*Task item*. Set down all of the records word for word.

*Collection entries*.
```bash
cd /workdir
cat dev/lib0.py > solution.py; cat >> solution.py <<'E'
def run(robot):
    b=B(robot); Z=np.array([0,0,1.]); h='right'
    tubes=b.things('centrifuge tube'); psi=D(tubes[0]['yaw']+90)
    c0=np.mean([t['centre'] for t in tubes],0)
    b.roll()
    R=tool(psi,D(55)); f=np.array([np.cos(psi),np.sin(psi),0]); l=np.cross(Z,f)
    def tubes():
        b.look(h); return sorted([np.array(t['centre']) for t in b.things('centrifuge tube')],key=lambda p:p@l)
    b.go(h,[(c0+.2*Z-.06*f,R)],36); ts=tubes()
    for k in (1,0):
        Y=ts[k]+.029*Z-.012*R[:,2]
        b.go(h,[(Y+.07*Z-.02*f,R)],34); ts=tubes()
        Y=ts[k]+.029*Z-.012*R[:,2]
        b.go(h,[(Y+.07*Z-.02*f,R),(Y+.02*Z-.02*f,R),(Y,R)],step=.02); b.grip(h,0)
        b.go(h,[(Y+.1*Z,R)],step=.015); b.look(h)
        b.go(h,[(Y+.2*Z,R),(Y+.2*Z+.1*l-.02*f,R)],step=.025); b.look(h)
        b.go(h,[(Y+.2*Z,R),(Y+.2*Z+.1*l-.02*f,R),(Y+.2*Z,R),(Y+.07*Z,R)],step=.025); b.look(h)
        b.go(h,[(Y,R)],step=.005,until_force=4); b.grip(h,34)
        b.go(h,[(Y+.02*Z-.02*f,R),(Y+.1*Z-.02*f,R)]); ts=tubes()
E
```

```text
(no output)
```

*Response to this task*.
```bash
cd /workdir
cat dev/lib0.py > solution.py; cat >> solution.py <<'E'
def run(robot):
    b=B(robot); Z=np.array([0,0,1.]); h='right'
    tubes=b.things('centrifuge tube'); psi=D(tubes[0]['yaw']+90)
    c0=np.mean([t['centre'] for t in tubes],0)
    b.roll()
    R=tool(psi,D(55)); f=np.array([np.cos(psi),np.sin(psi),0]); l=np.cross(Z,f)
    def tubes():
        b.look(h); return sorted([np.array(t['centre']) for t in b.things('centrifuge tube')],key=lambda p:p@l)
    b.go(h,[(c0+.2*Z-.06*f,R)],36); ts=tubes()
    for k in (1,0):
        Y=ts[k]+.029*Z-.012*R[:,2]
        b.go(h,[(Y+.07*Z-.02*f,R)],34); ts=tubes()
        Y=ts[k]+.029*Z-.012*R[:,2]
        b.go(h,[(Y+.07*Z-.02*f,R),(Y+.02*Z-.02*f,R),(Y,R)],step=.02); b.grip(h,0)
        b.go(h,[(Y+.1*Z,R)],step=.015); b.look(h)
        b.go(h,[(Y+.2*Z,R),(Y+.2*Z+.1*l-.02*f,R)],step=.025); b.look(h)
        b.go(h,[(Y+.2*Z,R),(Y+.2*Z+.1*l-.02*f,R),(Y+.2*Z,R),(Y+.07*Z,R)],step=.025); b.look(h)
        b.go(h,[(Y,R)],step=.005,until_force=4); b.grip(h,34)
        b.go(h,[(Y+.02*Z-.02*f,R),(Y+.1*Z-.02*f,R)]); ts=tubes()
E
```

```text
(no output)
```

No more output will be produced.